In summary, the display device of the present invention has the hydrophobic protective layer covering the trace, the hydrophobic protective layer has the surface microstructure thereon, and an end of the flexible printed circuit board leans against the surface microstructure of the hydrophobic protective layer, and thus when the user use the cleaning liquid to clean the display device, the cleaning liquid is unable to be accumulated on the surface microstructure and is also unable to infiltrate from the seam (the joint between the flexible printed circuit board and the surface microstructure), thereby preventing the cleaning liquid from infiltrating the trace and the lead, and thus the normal display of the display device may be maintained and the service life and the structural reliability of the display device may be enhanced.

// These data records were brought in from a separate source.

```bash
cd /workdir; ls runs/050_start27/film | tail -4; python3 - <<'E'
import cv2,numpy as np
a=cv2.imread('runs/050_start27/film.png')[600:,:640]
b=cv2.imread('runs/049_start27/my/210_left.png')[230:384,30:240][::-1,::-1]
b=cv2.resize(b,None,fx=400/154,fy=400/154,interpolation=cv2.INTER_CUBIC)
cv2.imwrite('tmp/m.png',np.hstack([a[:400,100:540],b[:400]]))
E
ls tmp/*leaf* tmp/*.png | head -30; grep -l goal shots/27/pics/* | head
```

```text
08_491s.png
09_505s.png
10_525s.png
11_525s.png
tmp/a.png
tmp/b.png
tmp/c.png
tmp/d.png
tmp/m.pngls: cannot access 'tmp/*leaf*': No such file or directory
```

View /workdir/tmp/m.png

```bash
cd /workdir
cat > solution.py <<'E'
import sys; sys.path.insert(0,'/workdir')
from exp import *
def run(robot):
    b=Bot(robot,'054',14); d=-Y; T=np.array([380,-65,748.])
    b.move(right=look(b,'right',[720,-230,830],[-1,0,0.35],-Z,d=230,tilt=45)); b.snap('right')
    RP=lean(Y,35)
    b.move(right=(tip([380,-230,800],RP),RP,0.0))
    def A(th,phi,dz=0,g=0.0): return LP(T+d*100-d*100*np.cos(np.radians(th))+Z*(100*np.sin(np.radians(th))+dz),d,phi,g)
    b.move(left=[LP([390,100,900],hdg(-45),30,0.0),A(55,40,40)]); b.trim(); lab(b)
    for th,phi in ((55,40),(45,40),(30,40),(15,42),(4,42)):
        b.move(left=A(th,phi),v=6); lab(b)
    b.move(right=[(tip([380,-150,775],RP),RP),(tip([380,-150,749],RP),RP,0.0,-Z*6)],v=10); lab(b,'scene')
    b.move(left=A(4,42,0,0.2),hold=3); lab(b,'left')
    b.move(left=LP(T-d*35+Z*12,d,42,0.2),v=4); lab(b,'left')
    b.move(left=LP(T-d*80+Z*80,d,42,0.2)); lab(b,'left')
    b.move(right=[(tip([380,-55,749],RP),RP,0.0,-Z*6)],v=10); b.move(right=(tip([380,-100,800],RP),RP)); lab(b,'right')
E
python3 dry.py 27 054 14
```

It will be apparent to those skilled in the art that various modifications and variations can be made to the structure of the present invention without departing from the scope or spirit of the invention. In view of the foregoing, it is intended that the present invention cover modifications and variations of this invention provided they fall within the scope of the following claims and their equivalents.

Claims

1. A display device, comprising:

a first substrate having a display region and a peripheral region located around the display region, the peripheral region having an outer lead bonding portion connected to the display region;

at least one trace disposed on the first substrate and extending from the display region into the outer lead bonding portion of the peripheral region;

a hydrophobic protective layer disposed on the first substrate and extending from the display region into the outer lead bonding portion of the peripheral region, the hydrophobic protective layer covering the trace and having at least one opening and a surface microstructure, the opening exposing a portion of the trace to define at least one lead, the lead and the surface microstructure being located in the outer lead bonding portion, and the surface microstructure being located on a surface of the hydrophobic protective layer away from the trace;

a flexible printed circuit board disposed on the first substrate and located in the outer lead bonding portion of the peripheral region, wherein an end of the flexible printed circuit board leans against the surface microstructure of the hydrophobic protective layer, and the flexible printed circuit board is electrically connected to the lead;

a second substrate disposed above the first substrate and overlapping the display region and a portion of the peripheral region of the first substrate; and

a sealant disposed between the first substrate and second substrate, and located at a boundary between the display region and the peripheral region.

2. The display device as recited in claim 1, further comprising:

an anisotropic conductive adhesive layer disposed on the first substrate and located between the flexible printed circuit board and the lead, wherein the flexible printed circuit board is electrically connected to the lead through the anisotropic conductive adhesive layer.

3. The display device as recited in claim 1, wherein the surface microstructure is composed of a plurality of protrusions, and a particle size of each of the protrusions is between 5 microns to 15 microns.

4. The display device as recited in claim 1, wherein a material of the hydrophobic protective layer is a hydrophobic insulation material.

5. The display device as recited in claim 1, further comprising:

a surface coating layer disposed on the surface microstructure of the hydrophobic protective layer, wherein the surface coating layer is conformal at the surface microstructure.

6. The display device as recited in claim 5, wherein a material of the surface coating layer is different from a material of the hydrophobic protective layer.

7. The display device as recited in claim 6, wherein the material of the surface coating layer is fluoride.

8. The display device as recited in claim 1, further comprising:

a protective glue at least disposed at a boundary between the surface microstructure of the hydrophobic protective layer and the flexible printed circuit board.

9. The display device as recited in claim 1, wherein an orthographic projection of the surface microstructure on the first substrate does not overlap an orthographic projection of the lead on the first substrate.